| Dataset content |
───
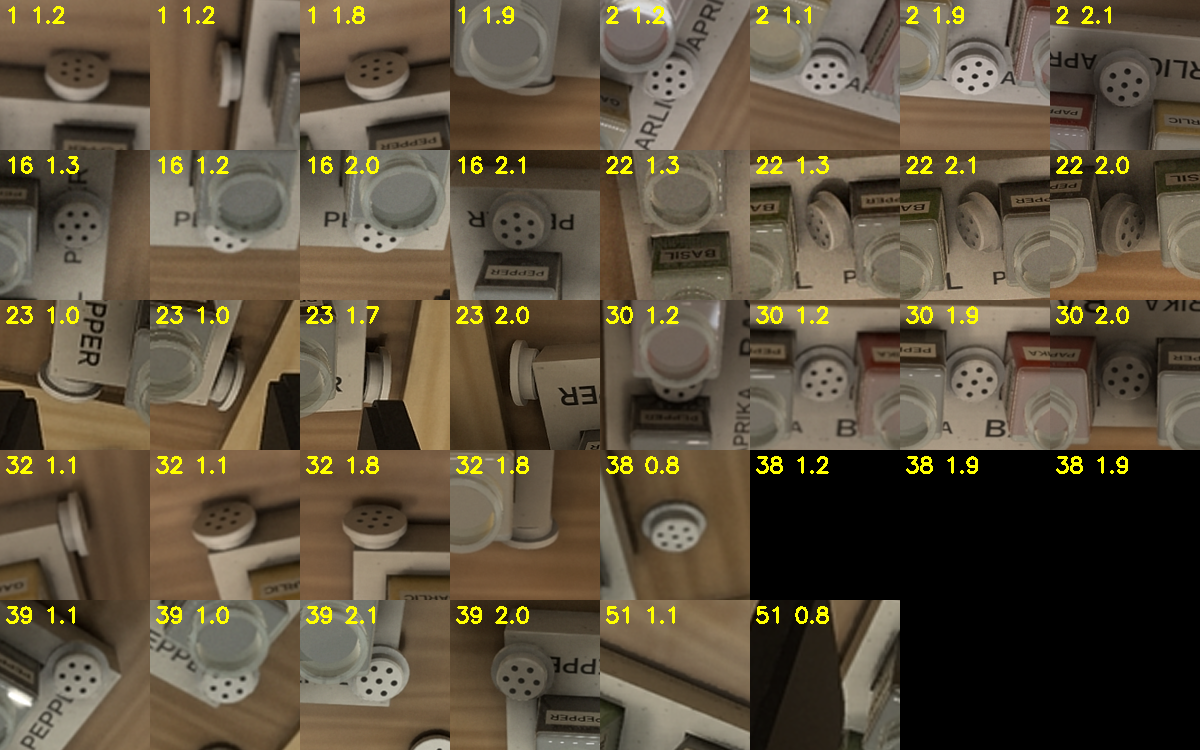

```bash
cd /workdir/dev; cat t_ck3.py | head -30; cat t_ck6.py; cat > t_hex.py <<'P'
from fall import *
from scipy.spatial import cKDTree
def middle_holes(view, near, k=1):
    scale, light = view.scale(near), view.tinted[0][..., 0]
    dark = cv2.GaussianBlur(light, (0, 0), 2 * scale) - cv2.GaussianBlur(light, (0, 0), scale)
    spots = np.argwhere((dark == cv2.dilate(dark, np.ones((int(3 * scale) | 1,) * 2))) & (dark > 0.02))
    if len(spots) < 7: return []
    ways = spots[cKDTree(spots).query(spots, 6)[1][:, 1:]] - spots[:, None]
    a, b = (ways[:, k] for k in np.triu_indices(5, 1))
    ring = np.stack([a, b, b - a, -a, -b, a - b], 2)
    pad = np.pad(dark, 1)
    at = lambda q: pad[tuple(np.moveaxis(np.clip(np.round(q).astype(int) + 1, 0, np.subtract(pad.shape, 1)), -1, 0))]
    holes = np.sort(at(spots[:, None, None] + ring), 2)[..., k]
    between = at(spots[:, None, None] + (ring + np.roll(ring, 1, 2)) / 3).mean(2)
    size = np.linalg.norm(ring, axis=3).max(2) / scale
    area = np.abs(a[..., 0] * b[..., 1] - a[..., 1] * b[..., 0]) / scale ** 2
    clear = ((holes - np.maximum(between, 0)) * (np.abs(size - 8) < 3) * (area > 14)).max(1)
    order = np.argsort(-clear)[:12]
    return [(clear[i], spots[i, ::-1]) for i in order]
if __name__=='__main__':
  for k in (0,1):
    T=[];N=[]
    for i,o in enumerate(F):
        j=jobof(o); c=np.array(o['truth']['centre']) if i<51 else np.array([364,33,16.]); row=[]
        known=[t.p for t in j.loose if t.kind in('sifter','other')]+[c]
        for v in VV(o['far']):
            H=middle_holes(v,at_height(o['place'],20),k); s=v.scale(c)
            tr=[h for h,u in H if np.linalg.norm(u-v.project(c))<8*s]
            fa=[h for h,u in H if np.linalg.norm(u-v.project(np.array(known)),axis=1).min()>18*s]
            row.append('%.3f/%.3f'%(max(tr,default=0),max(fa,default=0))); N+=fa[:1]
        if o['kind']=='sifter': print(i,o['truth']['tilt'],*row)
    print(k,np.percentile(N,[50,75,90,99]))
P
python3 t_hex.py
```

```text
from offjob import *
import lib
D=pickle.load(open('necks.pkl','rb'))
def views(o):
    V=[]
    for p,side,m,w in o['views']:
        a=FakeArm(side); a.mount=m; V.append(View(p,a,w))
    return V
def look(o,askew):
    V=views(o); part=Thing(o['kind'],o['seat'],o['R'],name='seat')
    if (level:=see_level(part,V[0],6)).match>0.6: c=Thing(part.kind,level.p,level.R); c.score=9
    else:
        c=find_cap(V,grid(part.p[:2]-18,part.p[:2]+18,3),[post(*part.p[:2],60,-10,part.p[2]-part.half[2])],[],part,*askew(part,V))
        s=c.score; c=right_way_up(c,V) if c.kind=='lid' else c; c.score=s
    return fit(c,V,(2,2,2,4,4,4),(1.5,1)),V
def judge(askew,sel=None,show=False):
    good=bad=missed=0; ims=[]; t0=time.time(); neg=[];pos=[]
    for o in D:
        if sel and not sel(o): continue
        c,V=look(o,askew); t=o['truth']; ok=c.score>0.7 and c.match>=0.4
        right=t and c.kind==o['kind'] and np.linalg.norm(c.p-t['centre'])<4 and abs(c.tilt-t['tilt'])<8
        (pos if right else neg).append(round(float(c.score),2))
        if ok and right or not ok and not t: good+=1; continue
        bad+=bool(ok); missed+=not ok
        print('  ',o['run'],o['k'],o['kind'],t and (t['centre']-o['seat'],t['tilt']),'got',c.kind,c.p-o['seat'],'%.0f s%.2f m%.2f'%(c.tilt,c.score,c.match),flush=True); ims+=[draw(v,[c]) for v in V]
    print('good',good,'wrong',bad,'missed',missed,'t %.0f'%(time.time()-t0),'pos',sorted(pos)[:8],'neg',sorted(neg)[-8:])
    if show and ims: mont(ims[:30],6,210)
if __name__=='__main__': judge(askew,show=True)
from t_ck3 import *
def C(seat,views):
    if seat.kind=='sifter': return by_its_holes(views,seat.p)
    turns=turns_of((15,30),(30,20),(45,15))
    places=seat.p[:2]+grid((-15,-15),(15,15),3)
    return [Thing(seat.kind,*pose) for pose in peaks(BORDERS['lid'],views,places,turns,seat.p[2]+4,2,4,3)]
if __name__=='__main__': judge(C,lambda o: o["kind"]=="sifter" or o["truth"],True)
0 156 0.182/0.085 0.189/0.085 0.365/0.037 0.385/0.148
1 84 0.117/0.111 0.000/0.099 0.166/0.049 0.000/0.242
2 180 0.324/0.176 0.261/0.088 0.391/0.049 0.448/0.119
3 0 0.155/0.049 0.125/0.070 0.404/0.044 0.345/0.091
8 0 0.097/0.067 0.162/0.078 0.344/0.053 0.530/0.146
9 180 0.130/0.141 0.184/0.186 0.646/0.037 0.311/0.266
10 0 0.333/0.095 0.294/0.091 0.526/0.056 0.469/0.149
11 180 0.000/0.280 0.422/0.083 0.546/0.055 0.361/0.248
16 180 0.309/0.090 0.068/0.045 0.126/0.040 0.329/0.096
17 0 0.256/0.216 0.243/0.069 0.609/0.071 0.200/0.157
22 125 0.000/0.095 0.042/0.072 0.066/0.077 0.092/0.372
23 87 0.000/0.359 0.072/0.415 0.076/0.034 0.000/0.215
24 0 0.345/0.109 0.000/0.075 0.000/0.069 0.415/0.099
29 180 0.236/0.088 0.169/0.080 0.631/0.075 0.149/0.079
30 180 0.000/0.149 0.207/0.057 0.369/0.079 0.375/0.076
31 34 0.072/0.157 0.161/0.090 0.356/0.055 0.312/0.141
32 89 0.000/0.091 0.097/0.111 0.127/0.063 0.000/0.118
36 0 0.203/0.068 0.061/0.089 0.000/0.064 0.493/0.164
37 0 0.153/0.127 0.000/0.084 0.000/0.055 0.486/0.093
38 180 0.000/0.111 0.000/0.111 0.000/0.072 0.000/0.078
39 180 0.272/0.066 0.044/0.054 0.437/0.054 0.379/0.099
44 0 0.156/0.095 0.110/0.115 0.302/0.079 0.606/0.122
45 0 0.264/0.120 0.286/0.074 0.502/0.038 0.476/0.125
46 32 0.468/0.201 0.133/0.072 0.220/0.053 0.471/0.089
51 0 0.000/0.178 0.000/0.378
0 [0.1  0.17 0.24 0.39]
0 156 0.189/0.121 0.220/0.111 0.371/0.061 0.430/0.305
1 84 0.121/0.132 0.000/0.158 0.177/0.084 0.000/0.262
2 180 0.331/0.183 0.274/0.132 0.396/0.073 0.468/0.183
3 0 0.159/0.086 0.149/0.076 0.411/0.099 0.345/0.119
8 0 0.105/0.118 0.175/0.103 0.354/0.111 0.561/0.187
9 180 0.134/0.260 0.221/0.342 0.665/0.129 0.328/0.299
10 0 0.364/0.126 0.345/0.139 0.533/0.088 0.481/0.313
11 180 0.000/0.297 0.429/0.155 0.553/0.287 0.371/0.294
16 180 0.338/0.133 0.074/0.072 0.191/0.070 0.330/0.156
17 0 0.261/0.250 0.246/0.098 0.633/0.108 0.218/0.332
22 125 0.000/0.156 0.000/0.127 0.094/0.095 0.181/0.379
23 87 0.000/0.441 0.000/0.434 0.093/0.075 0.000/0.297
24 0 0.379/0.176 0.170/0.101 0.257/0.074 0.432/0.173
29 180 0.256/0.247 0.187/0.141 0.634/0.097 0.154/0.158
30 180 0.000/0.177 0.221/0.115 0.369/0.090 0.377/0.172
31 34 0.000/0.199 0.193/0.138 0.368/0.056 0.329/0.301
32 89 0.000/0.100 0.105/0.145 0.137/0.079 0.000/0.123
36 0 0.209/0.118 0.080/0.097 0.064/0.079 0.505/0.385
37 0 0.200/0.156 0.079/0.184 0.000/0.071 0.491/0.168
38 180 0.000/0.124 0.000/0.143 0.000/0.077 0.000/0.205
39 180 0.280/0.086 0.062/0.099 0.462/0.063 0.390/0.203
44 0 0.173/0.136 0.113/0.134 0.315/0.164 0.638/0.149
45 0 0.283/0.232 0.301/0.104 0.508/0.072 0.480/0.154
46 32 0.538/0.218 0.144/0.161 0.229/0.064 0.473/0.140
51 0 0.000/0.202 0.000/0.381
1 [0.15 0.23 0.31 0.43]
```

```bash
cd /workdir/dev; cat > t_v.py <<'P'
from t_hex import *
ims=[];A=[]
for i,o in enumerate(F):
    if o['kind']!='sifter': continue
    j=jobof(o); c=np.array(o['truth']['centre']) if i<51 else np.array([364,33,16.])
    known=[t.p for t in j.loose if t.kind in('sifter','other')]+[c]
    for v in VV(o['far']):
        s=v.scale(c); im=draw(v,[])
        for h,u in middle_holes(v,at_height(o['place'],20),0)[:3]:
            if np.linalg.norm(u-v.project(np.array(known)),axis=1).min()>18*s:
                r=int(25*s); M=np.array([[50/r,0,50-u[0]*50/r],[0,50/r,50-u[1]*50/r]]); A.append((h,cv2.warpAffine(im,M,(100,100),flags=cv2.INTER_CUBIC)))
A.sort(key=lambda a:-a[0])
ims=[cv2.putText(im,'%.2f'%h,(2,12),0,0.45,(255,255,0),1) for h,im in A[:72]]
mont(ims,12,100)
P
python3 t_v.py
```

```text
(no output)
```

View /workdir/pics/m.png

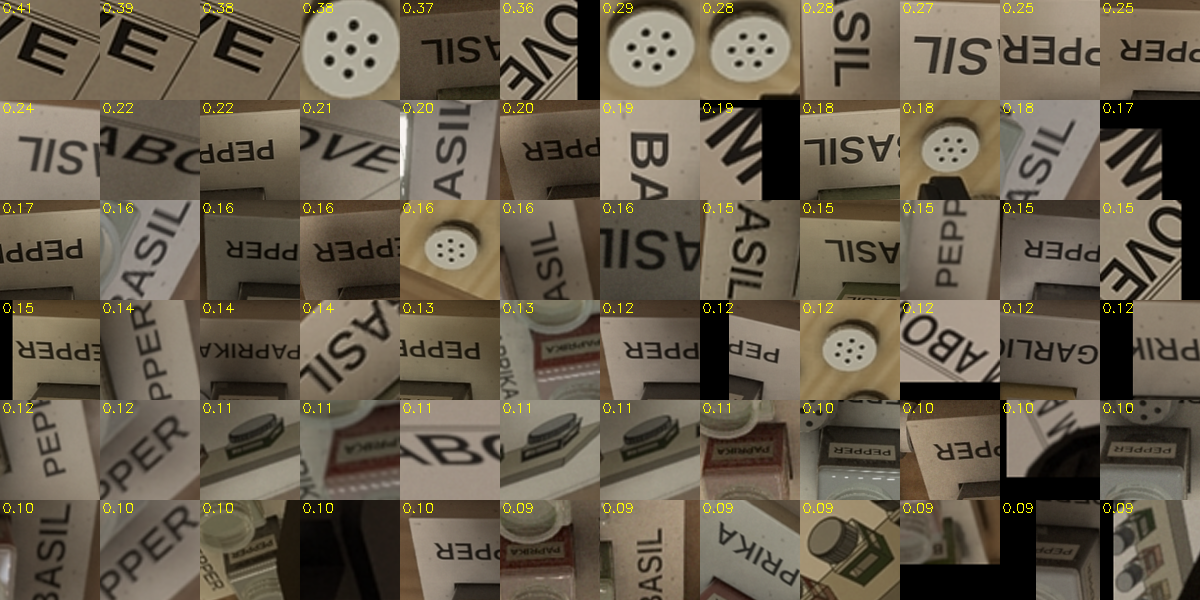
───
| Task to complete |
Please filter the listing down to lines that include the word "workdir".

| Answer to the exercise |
cd /workdir/dev; cat t_ck3.py | head -30; cat t_ck6.py; cat > t_hex.py <<'P'
cd /workdir/dev; cat > t_v.py <<'P'
View /workdir/pics/m.png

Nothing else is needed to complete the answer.